The Israeli negotiating teams inability to make a more
courageous move during the Wye talks is intimately connected to internal
politics and thus linked to an alarming development taking place inside the
Jewish state -- the total erosion of democracy. Three groups -- the
nationalists, the ultra-orthodox and the secular individualists -- have been
instrumental in bringing about this frightful crisis.
Nationalism, in its most dangerous form, has become an integral
component of the Israeli political arena. The propaganda of power, reminiscent
of the most brutal fascist regimes, no longer manifests itself covertly but is
openly put to use by the Likud, the Israeli governing party. The people
are strong and With Netanyahu we are powerful are popular
slogans that appear on thousands of car stickers and signs all over Jerusalem.
Like Slobodan Milosevics dream of a greater Serbia, the Israeli
nationalists believe in a greater Israel and adamantly oppose the
emergence of a Palestinian state.
To augment their influence, the nationalists have formed a
sinister alliance with the ultra-orthodox, willingly putting aside their
differences. A nefarious interpretation of the biblical claim that Jews are the
chosen people holds this alliance together; both groups conceive
all non-Jews to be part of a subspecies. They espouse and institutionalize a
two-tier system that elevates the Jews, thus undermining the basic democratic
idea that unequal relations should be eliminated.

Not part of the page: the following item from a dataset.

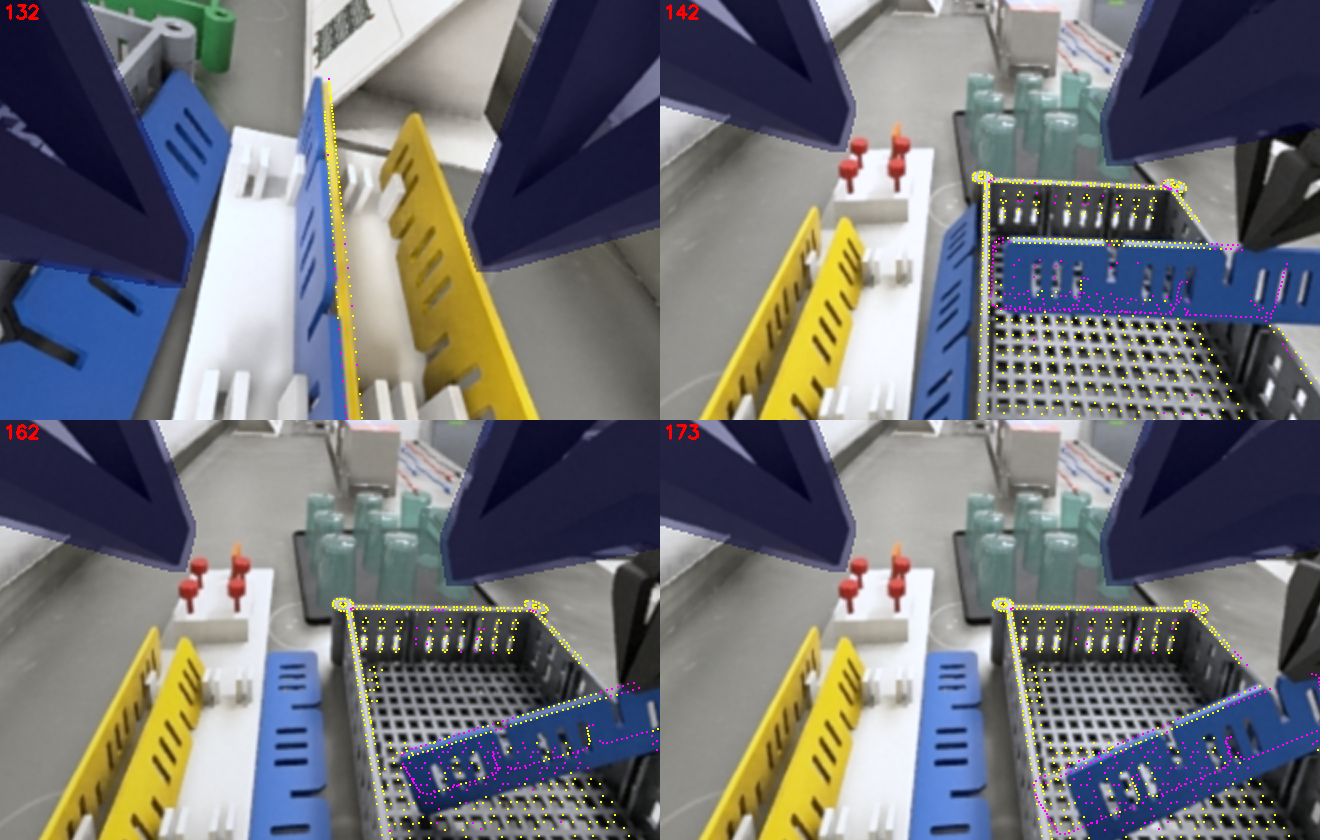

The different ultra-orthodox groups have been empowered by this
alliance and embrace the Israeli political realm, using it to disseminate their
beliefs. In the past couple of years, for example, the religious parties
representing the ultra-orthodox community have used their political clout in
order to procure government funds for establishing religious schools. These
schools are unique because they provide social support for lower-income
families.
Unlike secular public schools, which send students home in the
early afternoon, religious schools hold classes until 5 p.m. and serve free
lunch to all children. Partly because they fulfill a genuine need, these
schools have mushroomed all over Israel, catering to both the religious and
lower class secular Jew. Every child is welcome, but in order to receive the
benefits a price must be paid, and the price, in this case, is a fundamentalist
education.
A child who is sent to a religious school is indoctrinated with a
rigid, authoritarian Judaism, while Darwins teachings and the Magna Carta
have been erased from the curriculum. In other words, the religious political
parties have made social welfare conditional in Israel: The state will provide
a long school day and lunch so long as parents allow the ultra-orthodox to sow
the seed of ignorance in their childrens minds.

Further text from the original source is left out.